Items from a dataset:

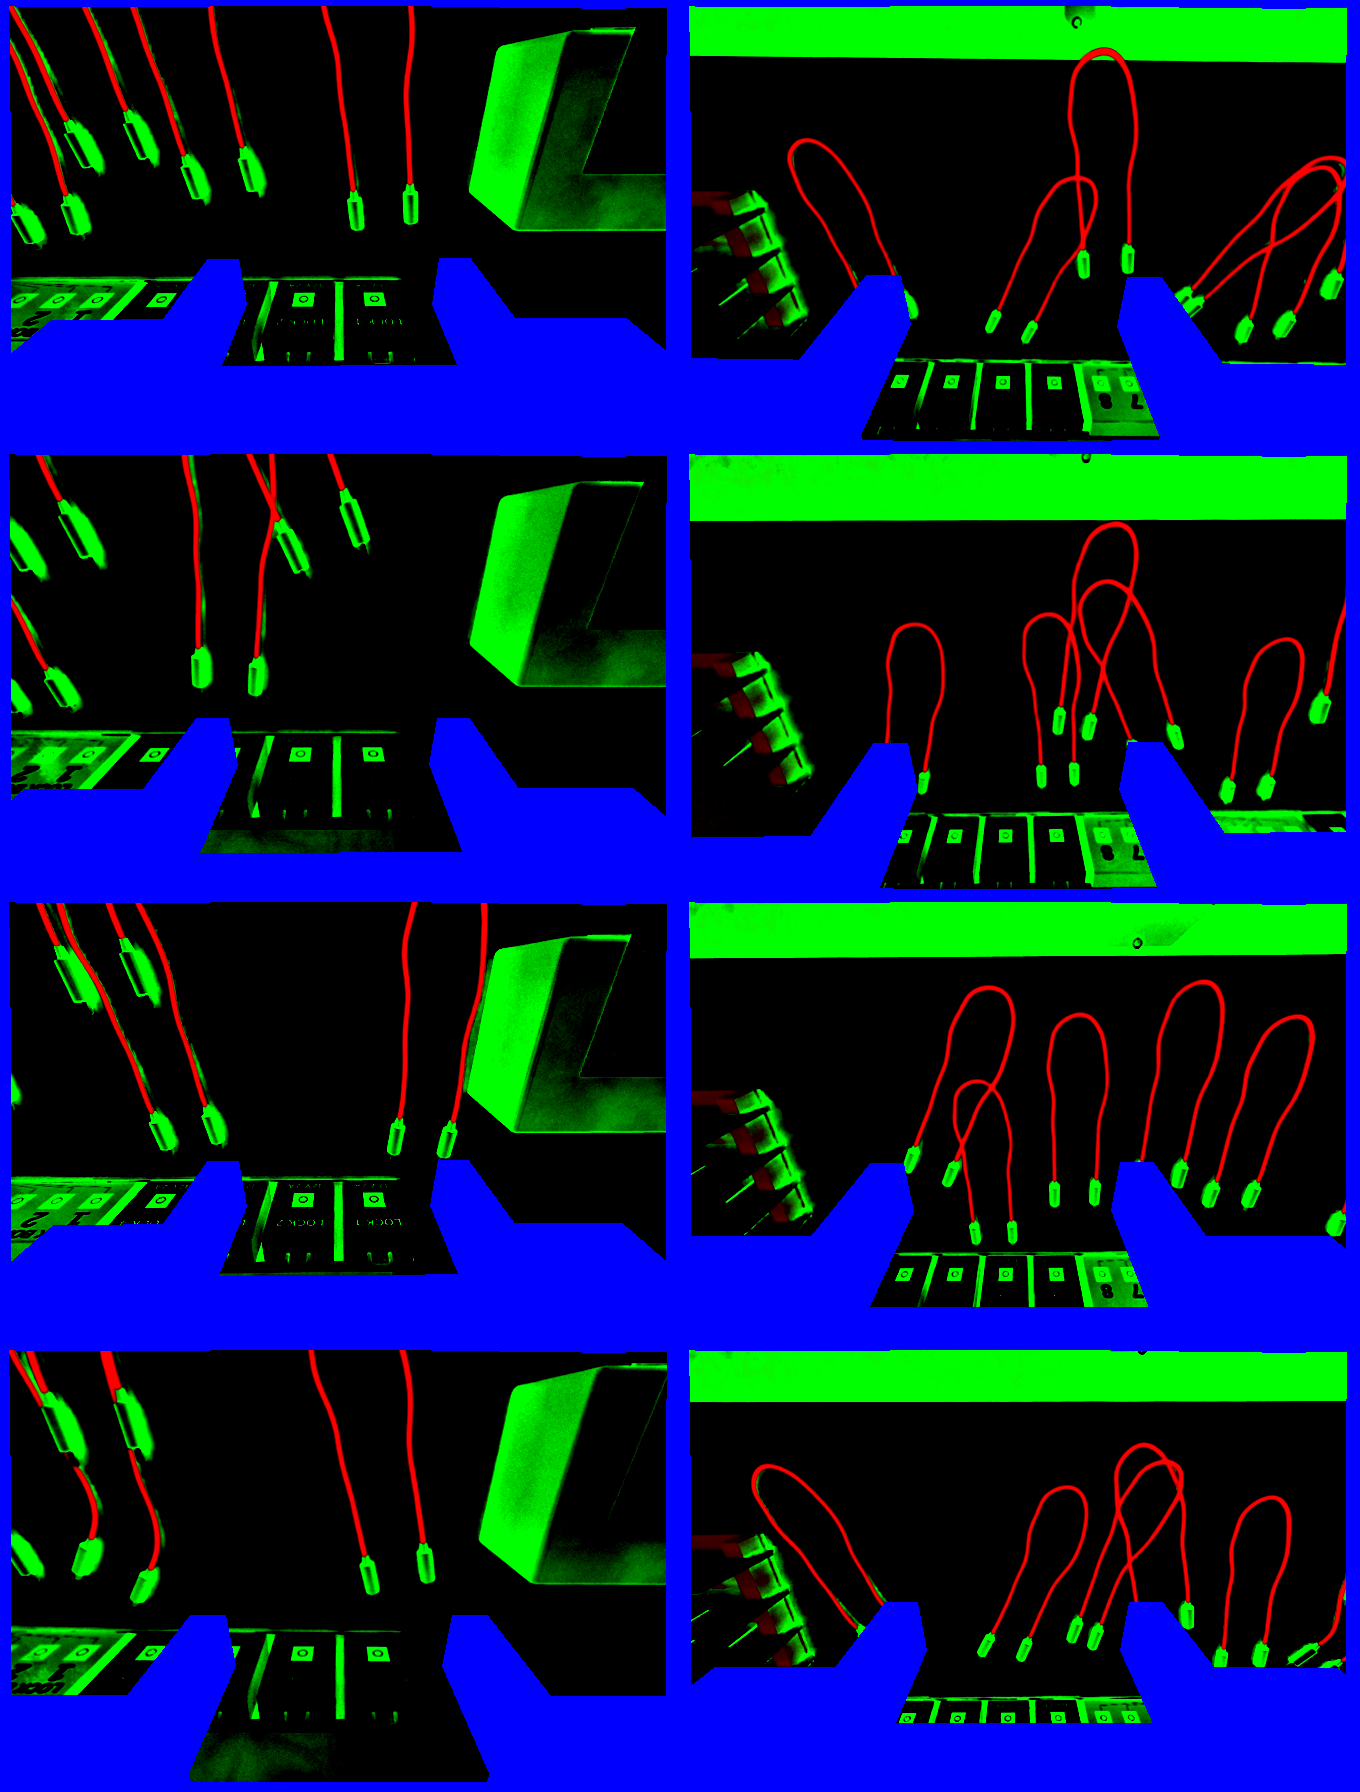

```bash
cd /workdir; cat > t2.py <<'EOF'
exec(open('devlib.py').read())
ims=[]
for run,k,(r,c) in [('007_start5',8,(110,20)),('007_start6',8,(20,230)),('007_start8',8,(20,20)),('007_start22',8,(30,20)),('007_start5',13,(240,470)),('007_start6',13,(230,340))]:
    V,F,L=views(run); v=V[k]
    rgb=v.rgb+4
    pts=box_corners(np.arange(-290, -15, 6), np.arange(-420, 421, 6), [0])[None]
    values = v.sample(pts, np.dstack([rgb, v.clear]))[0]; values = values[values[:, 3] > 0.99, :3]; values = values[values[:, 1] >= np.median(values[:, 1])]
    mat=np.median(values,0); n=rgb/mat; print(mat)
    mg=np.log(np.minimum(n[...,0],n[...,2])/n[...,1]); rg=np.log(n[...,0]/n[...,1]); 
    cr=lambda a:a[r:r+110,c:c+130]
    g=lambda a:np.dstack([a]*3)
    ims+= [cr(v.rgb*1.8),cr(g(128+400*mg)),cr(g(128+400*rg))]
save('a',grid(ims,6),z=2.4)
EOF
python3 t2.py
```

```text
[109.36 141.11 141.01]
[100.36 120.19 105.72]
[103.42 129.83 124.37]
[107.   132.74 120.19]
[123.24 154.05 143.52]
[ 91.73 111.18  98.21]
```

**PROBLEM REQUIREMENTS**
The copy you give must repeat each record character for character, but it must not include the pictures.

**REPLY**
```bash
cd /workdir; cat > t2.py <<'EOF'
exec(open('devlib.py').read())
ims=[]
for run,k,(r,c) in [('007_start5',8,(110,20)),('007_start6',8,(20,230)),('007_start8',8,(20,20)),('007_start22',8,(30,20)),('007_start5',13,(240,470)),('007_start6',13,(230,340))]:
    V,F,L=views(run); v=V[k]
    rgb=v.rgb+4
    pts=box_corners(np.arange(-290, -15, 6), np.arange(-420, 421, 6), [0])[None]
    values = v.sample(pts, np.dstack([rgb, v.clear]))[0]; values = values[values[:, 3] > 0.99, :3]; values = values[values[:, 1] >= np.median(values[:, 1])]
    mat=np.median(values,0); n=rgb/mat; print(mat)
    mg=np.log(np.minimum(n[...,0],n[...,2])/n[...,1]); rg=np.log(n[...,0]/n[...,1]); 
    cr=lambda a:a[r:r+110,c:c+130]
    g=lambda a:np.dstack([a]*3)
    ims+= [cr(v.rgb*1.8),cr(g(128+400*mg)),cr(g(128+400*rg))]
save('a',grid(ims,6),z=2.4)
EOF
python3 t2.py
```

```text
[109.36 141.11 141.01]
[100.36 120.19 105.72]
[103.42 129.83 124.37]
[107.   132.74 120.19]
[123.24 154.05 143.52]
[ 91.73 111.18  98.21]
```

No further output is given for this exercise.